We will next take the clear water that remained after the mud settled.

We will pour it into a dish, place the dish over a fire, and let the water boil slowly until it has all evaporated. There will remain in the bottom of the dish a thin white coating. Moisten this with a drop of vinegar or other weak acid and it will disappear in a ma.s.s of little bubbles. Such behavior teaches us that the white substance is probably a mixture of _lime_ and _soda_. Besides these there are tiny particles of _potash_ and _phosphorus_, which we cannot distinguish by the means we have used.

Some soils contain a great deal of lime, and because they have been formed from limestone, are called _limestone soils_. Plants need a little soda, but when there is much in the soil it will kill them. Soils rich in soda are known as _alkali soils_. They were formed in the bottom of lakes the waters of which contained soda. Salt is another harmful thing found in the soil. You can sometimes see faint whitish deposits of soda and other salts on the soil in flower pots.

There is one more thing that the soil contains that we must not forget, for it is one of the most important of them all. This is a living organism so small that we cannot see it with the unaided eye. Many thousands of these organisms are contained in a bit of earth such as you could take up on the point of a small knife blade. We have named them _bacteria_.
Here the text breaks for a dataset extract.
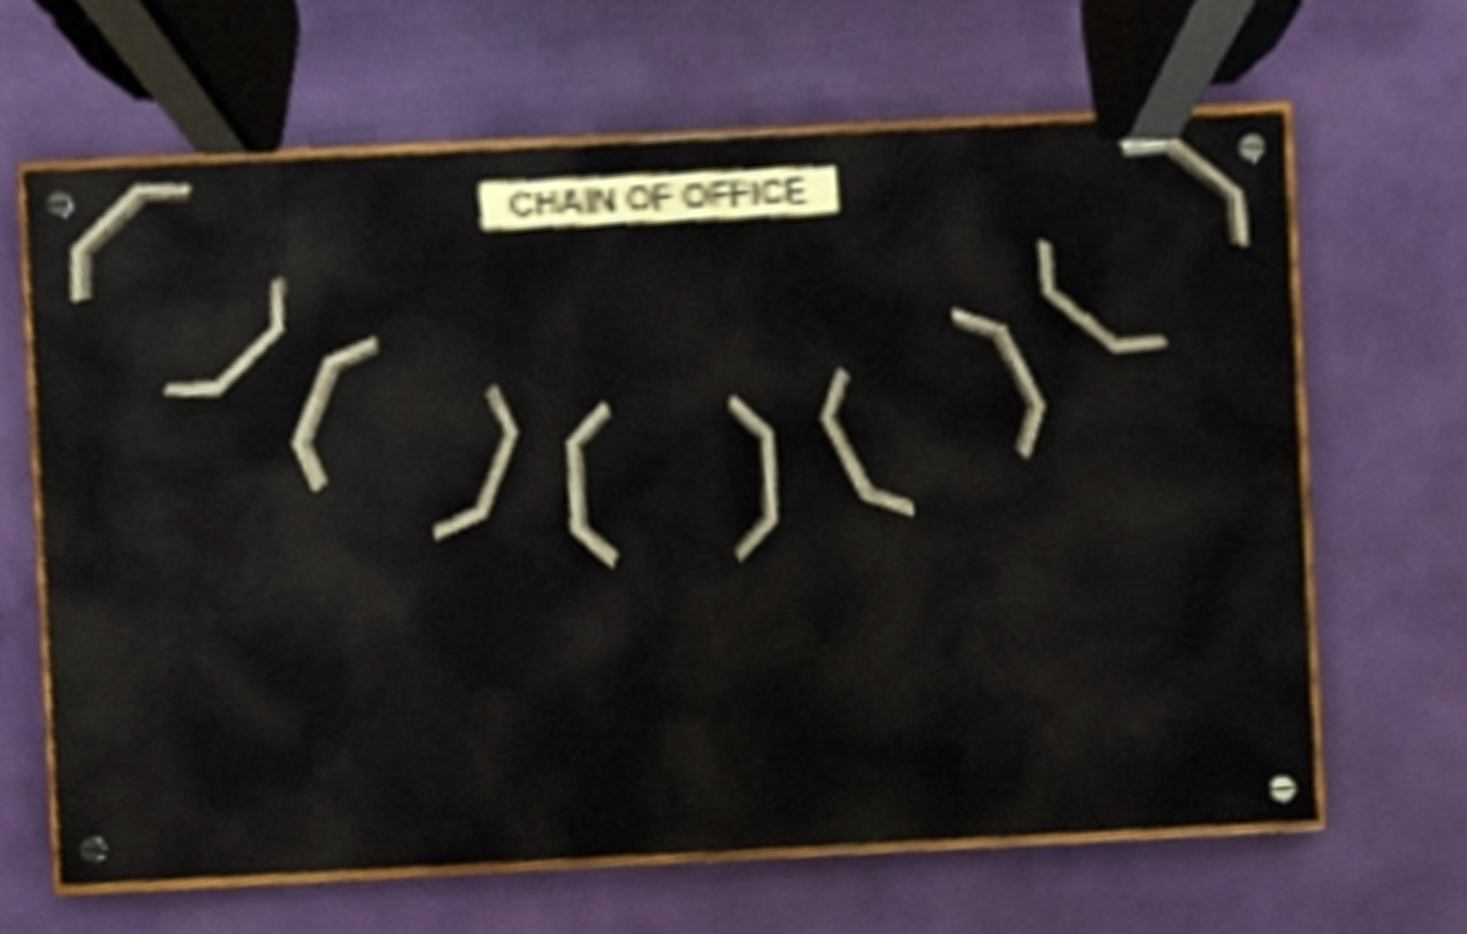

Plants cannot make use of most of the substances in the soil without the aid of these organisms. The bacteria live upon the materials of the soil and change them into such form that plants can digest them.

Soil may be supplied with all kinds of plant food in just the right amount and yet, if it is packed hard and is not watered, no living thing can take root in it and grow. Plants drink their food and so we must supply water. They also require oxygen, as do other living things. For this reason we must leave the soil loose, so that the air can enter it and the roots get the oxygen which it contains.

Thus we learn how wonderfully the soil is made. We learn that it contains many things required by plants. In order that the plants may be thrifty, there must be enough but not too much of these different things.

CHAPTER TEN

HOW THE SOIL IS MADE

The substances which we found in the soil teach us that it was formed from the rocks. If we could take the sand, clay, potash, soda, lime, and iron that we found in the soil and put them together as Nature knows how to do, we should have rock again.

But if we should take a piece of rock and crush it to a fine sand, that would not be soil, because soil cannot be made in that way. It takes Nature many, many years, as the rocks slowly crumble and decay, to change the materials of which they are composed into true soil with its swarms of bacteria and its plant food.

If we should dig down through the soft earth under our feet, we would at last come to solid rock. This is the rough and jagged crust of the earth on which rests the carpet of soil. In the mountains where the slopes are steep the rocks stick up through the soil. The outer parts of this solid rock are, however, always crumbling. Little particles, as soon as they become loosened, either fall by their own weight or are washed away.

Some of the rock fragments collect upon the gentler slopes and finally turn to soil. This soil is not rich and it dries out quickly, because it is shallow. The soil in the valleys, as we have already learned from the muddy rivulet, is deep and rich.

Nature is slowly spreading her mantle of soil over the earth. In some parts of the earth one can travel for hundreds of miles and see no rocks. One might think that in time Nature's work would be finished. But before the mountains in one place have crumbled and been washed away, she raises up new ones somewhere else so that the tearing-down work begins again.

[Ill.u.s.tration: _H. W. Fairbanks_ Little by little the great rocks break in pieces and crumble finally to form soil.]

Let us, in imagination, sit down by the side of a rock, prepared to stay there many years, that we may learn just how Nature makes the soil. It will be a long, long time before we can see any change in the rock. Each bright day the sun warms the cold rock and makes it expand a very little. At night the rock grows cold and shrinks. In this way minute crevices are finally formed between the grains of the different minerals that make up the rock.